Term (gestational age > or = 37 weeks) and preterm neonates (GA < 37 weeks) with hyperbilirubinemia requiring phototherapy were included in the study. All patients except for the ones in incubators were randomized to receive either close phototherapy (15 cm above the patient) or remote phototherapy (30-45 cm above patient). Body temperature, heart rate and blood pressure were measured before treatment, six hours into treatment and one hour after cessation of treatment. Blood samples for NO and VEGF measurements were also taken at the same times.

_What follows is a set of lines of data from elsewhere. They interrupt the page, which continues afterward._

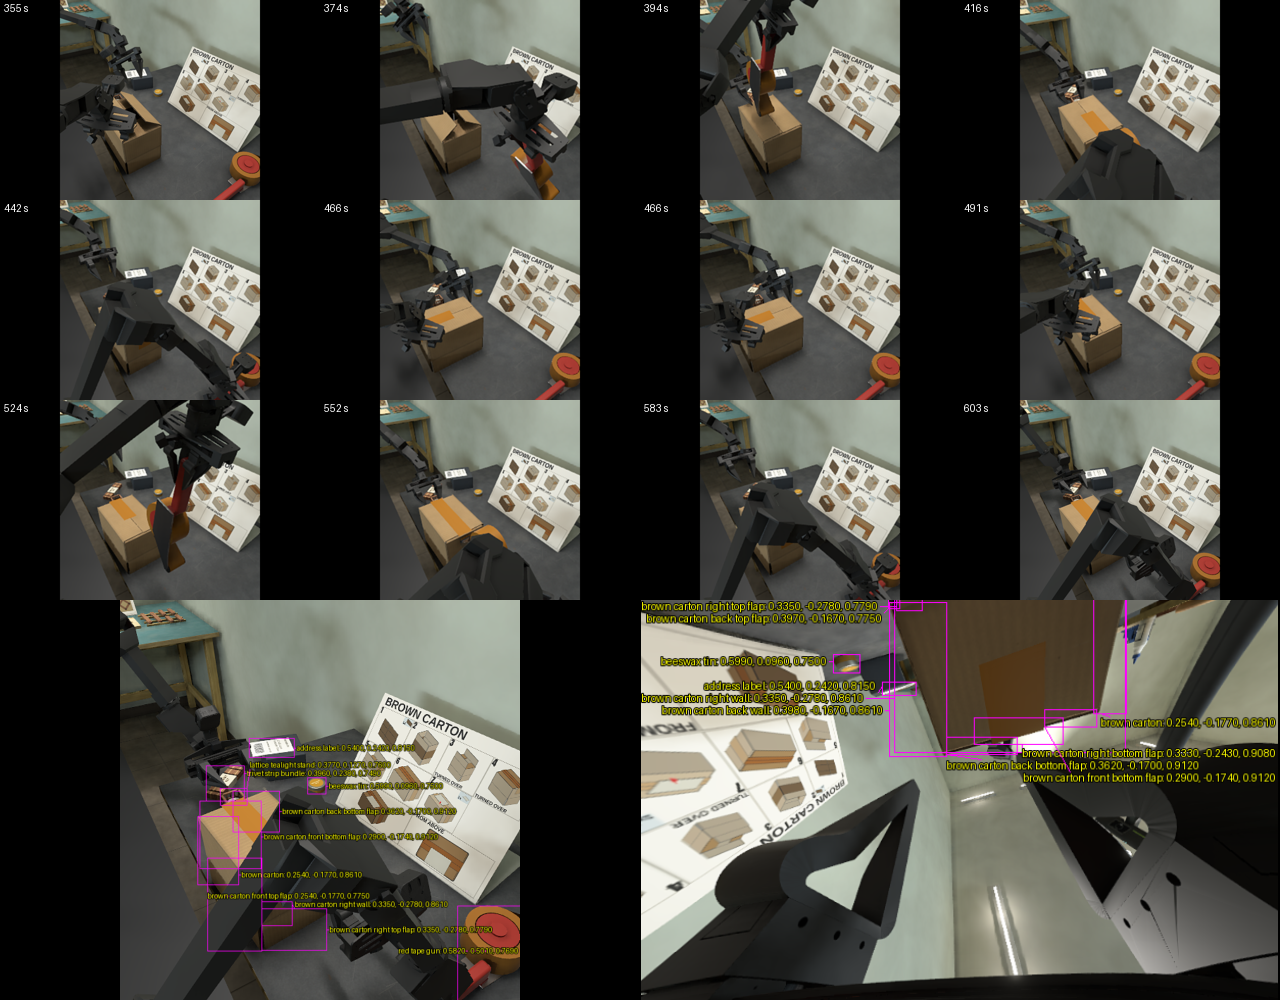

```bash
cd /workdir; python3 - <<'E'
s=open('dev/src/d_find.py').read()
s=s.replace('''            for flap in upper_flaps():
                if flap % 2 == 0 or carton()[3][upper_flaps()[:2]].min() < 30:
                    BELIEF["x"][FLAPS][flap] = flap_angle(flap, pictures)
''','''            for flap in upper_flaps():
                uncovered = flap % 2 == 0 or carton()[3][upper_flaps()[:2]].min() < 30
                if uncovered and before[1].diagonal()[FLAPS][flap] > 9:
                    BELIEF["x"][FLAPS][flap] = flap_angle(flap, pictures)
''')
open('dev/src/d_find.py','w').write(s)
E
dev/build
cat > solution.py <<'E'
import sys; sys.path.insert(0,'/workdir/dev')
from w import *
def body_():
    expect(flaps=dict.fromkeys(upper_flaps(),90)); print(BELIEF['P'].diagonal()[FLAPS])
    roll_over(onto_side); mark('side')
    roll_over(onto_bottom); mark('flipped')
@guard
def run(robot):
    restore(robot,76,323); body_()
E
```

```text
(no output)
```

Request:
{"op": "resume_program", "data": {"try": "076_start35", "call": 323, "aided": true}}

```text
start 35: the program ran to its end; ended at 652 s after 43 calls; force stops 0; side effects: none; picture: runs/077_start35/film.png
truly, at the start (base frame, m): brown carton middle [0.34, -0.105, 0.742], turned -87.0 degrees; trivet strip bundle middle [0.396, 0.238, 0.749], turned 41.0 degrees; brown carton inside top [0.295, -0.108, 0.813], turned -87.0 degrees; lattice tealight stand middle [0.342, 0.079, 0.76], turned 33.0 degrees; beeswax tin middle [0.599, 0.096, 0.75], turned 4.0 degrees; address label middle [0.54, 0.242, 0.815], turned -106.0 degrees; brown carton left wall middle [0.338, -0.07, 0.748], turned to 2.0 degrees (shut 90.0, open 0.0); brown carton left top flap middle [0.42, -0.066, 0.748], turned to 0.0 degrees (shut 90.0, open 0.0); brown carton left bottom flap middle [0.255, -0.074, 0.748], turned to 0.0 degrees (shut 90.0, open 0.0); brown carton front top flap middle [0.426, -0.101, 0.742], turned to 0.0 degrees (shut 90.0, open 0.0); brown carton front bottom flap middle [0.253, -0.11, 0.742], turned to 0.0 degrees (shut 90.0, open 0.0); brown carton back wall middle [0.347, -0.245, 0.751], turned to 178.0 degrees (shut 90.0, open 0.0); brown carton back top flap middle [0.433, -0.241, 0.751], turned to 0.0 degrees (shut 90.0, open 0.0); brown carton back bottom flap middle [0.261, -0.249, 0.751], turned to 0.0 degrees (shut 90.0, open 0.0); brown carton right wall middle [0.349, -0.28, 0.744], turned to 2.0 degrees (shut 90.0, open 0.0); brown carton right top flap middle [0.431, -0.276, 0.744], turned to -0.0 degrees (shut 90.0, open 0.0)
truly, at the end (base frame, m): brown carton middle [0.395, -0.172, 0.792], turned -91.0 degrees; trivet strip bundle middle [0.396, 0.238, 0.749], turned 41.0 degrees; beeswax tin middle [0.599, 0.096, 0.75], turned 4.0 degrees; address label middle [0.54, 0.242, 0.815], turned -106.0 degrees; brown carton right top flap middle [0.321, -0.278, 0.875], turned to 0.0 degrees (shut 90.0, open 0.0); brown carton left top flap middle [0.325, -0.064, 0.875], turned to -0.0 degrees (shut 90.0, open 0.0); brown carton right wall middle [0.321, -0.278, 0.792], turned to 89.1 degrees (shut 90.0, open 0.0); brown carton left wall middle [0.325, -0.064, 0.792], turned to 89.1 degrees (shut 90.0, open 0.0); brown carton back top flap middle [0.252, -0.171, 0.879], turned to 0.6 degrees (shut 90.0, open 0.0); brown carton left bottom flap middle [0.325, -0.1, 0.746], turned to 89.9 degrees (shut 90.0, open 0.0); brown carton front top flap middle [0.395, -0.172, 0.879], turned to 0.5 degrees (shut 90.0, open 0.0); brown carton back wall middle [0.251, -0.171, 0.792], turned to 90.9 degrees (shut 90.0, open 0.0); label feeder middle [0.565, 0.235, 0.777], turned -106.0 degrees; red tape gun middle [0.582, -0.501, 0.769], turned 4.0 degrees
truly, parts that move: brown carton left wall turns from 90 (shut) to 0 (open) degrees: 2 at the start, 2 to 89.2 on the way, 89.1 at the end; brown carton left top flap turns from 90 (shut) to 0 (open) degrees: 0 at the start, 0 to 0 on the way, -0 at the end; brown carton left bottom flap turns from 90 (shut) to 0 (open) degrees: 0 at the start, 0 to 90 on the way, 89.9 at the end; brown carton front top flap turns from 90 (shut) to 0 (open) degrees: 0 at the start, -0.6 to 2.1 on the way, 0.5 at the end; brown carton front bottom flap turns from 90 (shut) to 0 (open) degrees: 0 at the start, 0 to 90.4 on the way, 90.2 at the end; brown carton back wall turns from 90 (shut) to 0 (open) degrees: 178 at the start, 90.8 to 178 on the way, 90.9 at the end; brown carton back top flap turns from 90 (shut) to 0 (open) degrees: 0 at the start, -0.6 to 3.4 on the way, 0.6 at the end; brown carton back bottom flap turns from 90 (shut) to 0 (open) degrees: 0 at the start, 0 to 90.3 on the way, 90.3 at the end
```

Sixty-one term newborns and 37 preterm newborns were included in the study. Patients were distributed into four groups according to the dose of treatment together with gestational age, i.e. term close and remote photoherapy groups (n = 29, n = 32, respectively), preterm close and remote photoherapy groups (n=10, n=27, respectively). Body temperature increased significantly with phototherapy in all groups but was not at hyperthermia level. Heart rate increased in all groups except for term newborns in the remote phototherapy group and blood pressure decreased in term infants but was unchanged in preterms. None of these changes were at the level of tachycardia or hypotension for a newborn. Phototherapy did not result in elevation of NO or VEGF levels.
This study showed that in our group of patients close or remote phototherapy caused some body temperature, heart rate and blood pressure changes that were not clinically significant and did not result in increased levels of NO or VEGF, which are well known vasodilator mediators.